Hernande’s concern about Darius and what he’d seen in the second’s face in that momentary lapse was superseded by the threat of the approaching army. Hernande leaned out over the wall. Below, the enforcers were frantically attempting to get everyone outside in through the gates, but they were jammed up. Shouts and curses echoed up the wall. At least three carts had been abandoned, causing a blockage. Farther distant, another cart was tearing down the same road the army used, a scattering of people on foot also headed toward the wall. Someone sounded the horn again, Hernande’s ears ringing from the noise.

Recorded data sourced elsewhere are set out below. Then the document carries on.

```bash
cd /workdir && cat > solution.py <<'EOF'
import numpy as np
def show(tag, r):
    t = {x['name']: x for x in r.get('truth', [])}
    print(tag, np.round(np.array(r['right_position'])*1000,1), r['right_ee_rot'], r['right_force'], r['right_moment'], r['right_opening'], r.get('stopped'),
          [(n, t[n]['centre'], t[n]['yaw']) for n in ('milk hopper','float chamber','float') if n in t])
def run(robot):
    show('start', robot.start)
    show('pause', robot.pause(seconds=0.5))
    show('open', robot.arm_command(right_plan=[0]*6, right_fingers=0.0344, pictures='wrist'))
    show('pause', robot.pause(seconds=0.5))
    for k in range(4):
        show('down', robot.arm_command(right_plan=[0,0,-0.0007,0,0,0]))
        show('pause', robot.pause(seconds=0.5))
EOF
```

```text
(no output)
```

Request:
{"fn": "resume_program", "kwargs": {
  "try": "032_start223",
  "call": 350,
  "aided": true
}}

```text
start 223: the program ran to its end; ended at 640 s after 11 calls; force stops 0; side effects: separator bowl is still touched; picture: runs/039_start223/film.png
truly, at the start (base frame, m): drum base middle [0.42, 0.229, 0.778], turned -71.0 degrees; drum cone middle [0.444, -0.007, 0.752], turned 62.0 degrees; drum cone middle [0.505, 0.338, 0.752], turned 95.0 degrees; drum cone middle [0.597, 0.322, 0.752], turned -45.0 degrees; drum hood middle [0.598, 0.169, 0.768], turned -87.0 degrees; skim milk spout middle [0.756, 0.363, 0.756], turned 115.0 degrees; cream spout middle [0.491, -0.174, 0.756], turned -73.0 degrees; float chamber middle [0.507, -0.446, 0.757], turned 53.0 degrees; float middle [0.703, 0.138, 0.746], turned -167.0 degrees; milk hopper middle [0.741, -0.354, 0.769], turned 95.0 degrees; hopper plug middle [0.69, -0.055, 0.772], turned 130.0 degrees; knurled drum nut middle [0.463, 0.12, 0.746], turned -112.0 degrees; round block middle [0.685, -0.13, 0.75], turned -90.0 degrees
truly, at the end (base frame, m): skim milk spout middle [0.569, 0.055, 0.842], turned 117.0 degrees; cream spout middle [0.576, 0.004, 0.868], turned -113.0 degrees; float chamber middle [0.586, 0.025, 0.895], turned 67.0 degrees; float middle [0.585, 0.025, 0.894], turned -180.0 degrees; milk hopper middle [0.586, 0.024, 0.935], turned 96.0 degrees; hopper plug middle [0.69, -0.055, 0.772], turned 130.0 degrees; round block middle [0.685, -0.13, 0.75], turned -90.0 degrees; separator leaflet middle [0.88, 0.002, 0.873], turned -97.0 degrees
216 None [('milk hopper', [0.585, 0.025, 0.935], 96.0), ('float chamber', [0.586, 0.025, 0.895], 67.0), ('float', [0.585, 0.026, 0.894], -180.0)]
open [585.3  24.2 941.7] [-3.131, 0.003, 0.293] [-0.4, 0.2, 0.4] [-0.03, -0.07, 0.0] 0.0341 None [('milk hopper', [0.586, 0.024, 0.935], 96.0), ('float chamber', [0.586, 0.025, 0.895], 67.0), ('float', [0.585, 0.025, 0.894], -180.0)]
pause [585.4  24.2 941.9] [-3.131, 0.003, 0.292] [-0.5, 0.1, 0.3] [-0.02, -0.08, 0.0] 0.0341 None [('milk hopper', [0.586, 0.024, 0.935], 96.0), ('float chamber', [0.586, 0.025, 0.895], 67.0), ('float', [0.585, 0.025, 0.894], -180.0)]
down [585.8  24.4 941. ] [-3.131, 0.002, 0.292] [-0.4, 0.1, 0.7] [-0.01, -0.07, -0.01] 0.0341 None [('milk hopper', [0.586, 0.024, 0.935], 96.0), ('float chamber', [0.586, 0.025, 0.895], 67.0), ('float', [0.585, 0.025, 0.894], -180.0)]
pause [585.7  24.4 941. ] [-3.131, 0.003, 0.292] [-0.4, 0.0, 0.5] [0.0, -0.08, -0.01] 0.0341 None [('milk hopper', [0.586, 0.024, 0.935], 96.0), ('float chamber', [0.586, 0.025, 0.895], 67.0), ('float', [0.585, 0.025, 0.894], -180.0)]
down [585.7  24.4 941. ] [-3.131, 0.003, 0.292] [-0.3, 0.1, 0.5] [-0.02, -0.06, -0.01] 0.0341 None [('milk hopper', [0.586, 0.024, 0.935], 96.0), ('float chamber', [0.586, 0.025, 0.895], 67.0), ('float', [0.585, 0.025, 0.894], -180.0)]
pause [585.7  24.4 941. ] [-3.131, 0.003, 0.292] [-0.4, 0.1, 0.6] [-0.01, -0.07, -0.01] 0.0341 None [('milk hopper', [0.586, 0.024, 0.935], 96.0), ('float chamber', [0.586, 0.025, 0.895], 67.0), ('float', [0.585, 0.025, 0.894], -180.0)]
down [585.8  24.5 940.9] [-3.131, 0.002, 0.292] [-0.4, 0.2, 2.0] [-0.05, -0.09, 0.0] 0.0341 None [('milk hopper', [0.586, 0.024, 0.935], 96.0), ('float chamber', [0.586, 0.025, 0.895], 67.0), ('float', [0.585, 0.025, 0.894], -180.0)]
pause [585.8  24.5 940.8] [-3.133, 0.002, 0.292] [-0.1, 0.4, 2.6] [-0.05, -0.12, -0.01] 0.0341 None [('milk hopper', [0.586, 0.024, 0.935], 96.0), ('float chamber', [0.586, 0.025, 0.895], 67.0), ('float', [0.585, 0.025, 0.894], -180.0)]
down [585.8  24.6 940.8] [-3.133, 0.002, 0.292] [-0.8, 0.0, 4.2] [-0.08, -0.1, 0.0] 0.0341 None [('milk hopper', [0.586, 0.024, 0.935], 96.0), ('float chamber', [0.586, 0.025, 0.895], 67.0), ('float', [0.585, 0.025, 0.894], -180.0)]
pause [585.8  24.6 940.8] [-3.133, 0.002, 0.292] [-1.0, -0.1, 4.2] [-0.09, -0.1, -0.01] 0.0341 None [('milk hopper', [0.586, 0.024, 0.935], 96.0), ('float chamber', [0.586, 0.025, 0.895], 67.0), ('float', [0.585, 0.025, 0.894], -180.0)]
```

He pulled back from the wall’s edge and sought out Ty, who motioned him in closer as soon as he noticed him. The commander sent runners along both sides of the wall, another two to the barracks near the temple to call for reinforcements and to spread more enforcers among the population to keep everyone calm. Then he searched those nearest and swore.
“Where in hells is Darius?”
“He was here a moment ago,” Hernande said.
Ty gestured toward the approaching army. “Any idea who they are? Can you see that far?”
“Not well enough to pick out any colors or individuals.”
“So no one knows who they are. My scouts haven’t reported in from the northeast. I wonder if this is the reason why. Not that we had many scouts posted there. We’ve been more focused on the south recently.”
Hernande caught Ty’s eye. “Do you see any dogs with them?”
Ty snorted, then sobered. “You think this is the army Dalton spoke of? The one approaching from the north?”
“It could be.”
“If that bastard’s vision turns out to be true, I’ll have to reconsider my religious beliefs.” He suddenly straightened. “I bet Darius is headed to speak to Dalton right now, tell him what’s coming, even though he isn’t supposed to have access.” He stared back at the temple, then snagged a passing runner. “Pass on whatever you were doing to someone else and run to the temple. See if Second Darius is attempting to talk to Father Dalton.”